The sleuth’s methods of deduction, first displayed in A Study in Scarlet in 1887, rarely failed him in four novels and 56 short stories—allowing him to conjure whole case histories from the appearance of fingernails, trouser-knees and other seemingly trivial details.
One hundred and fifty years after Holmes’ creator, Sir Arthur Conan Doyle, was born, the workaholic, hawk-faced “consulting detective” with a penchant for violins, morphine, and cocaine, remains an icon of English literature. (Fervent Sher-lockians insist that Doyle was merely the literary agent in the set-up, while the slightly dim-witted Watson played Boswell to Holmes’ Johnson.) Doyle’s tales were not the first modern detective stories, but they helped to pioneer an infant genre and set a benchmark for so many colorful English detectives that followed, from Agatha Christie’s Poirot to Ian Rankin’s Rebus.

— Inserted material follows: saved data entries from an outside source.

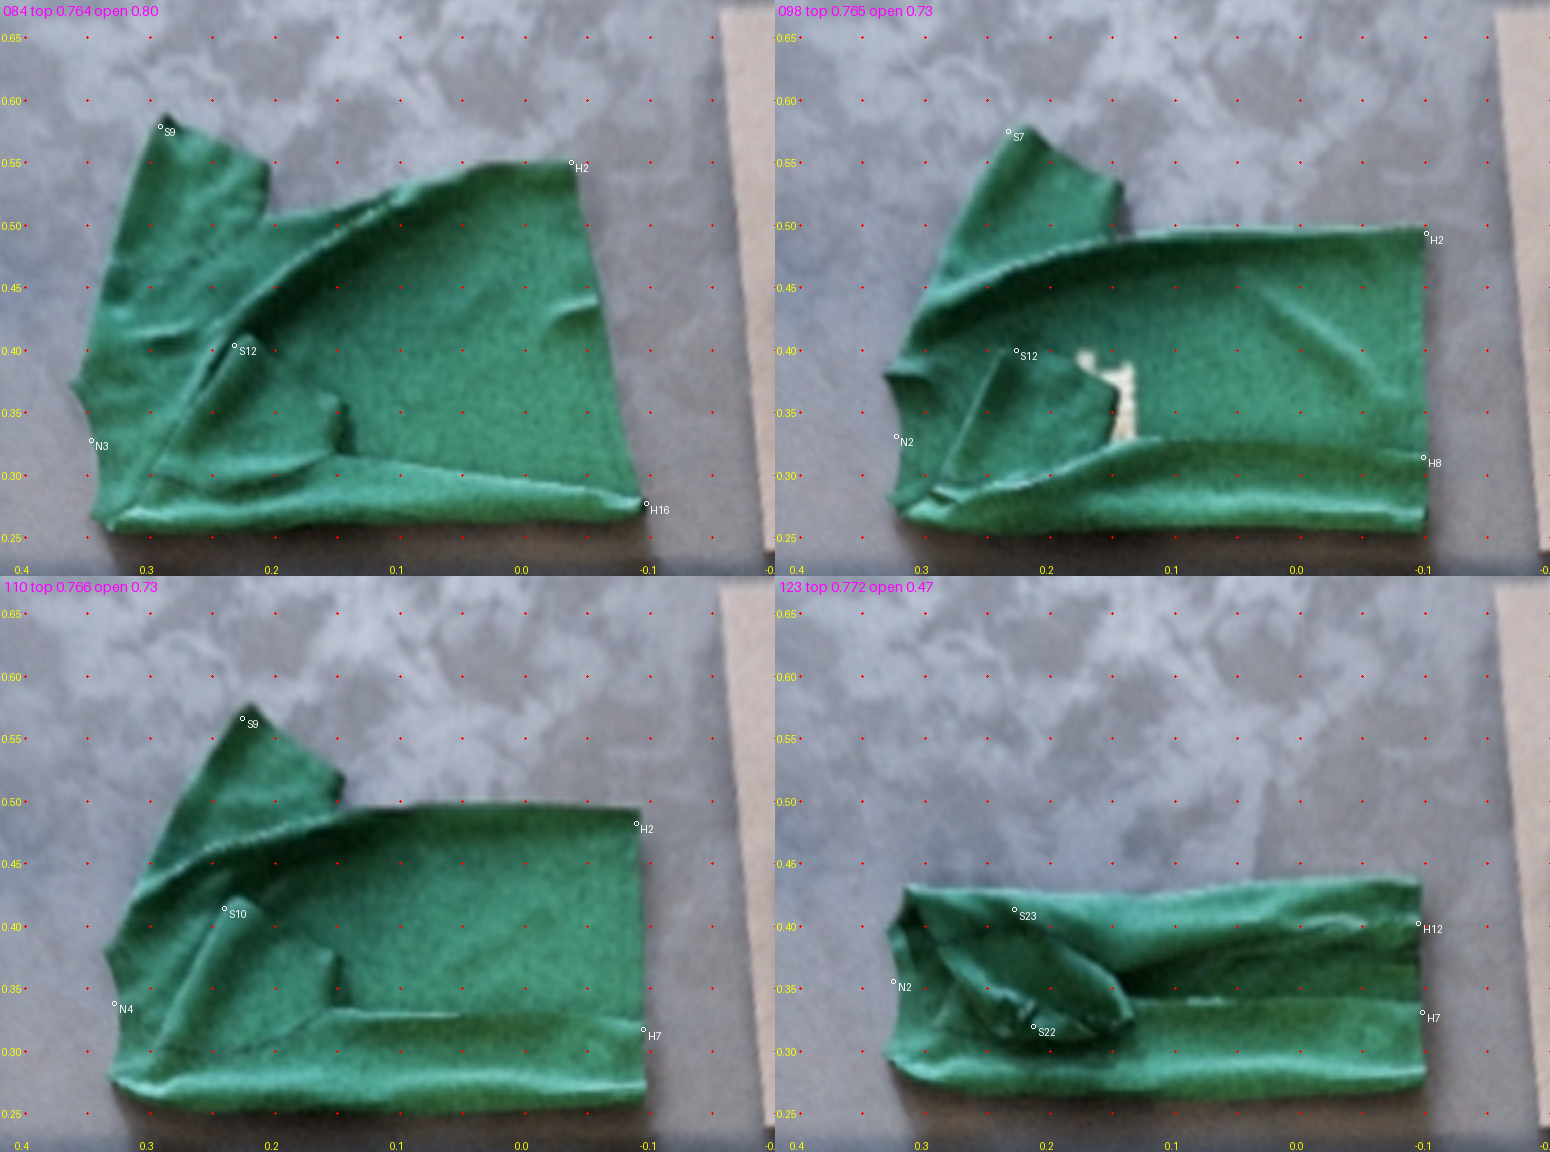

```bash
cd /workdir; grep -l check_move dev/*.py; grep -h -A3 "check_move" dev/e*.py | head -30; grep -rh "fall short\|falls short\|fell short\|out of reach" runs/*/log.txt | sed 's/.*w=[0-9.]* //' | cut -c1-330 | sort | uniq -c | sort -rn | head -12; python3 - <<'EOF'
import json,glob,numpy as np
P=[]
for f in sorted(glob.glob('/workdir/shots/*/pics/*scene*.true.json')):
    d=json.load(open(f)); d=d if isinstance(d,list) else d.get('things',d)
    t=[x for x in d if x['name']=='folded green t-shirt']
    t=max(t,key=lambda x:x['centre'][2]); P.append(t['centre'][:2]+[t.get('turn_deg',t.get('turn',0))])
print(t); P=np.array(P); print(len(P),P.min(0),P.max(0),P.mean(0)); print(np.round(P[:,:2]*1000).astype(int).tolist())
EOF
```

Inspired by Edgar Allan Poe’s detective Dupin and the neat dovetailing of plots in Emile Gaboriau’s M. Lecoq tales, Doyle added the “science” of detailed observation and classification that he had learned as an Edinburgh medical student: An innovation perfectly in tune with the progressive, Darwinian age. Readers became hooked by the briskly moving, tight puzzles, and the Holmes-Watson double act. Sherlock was no prosaic “Plod”; he was a pipe-smoking aesthete with a cool, creative touch:
“Is there any other point to which you would wish to draw my attention?” asks the inspector in “The Adventure of Silver Blaze,” the Dartmoor-based tale of a vanished racehorse.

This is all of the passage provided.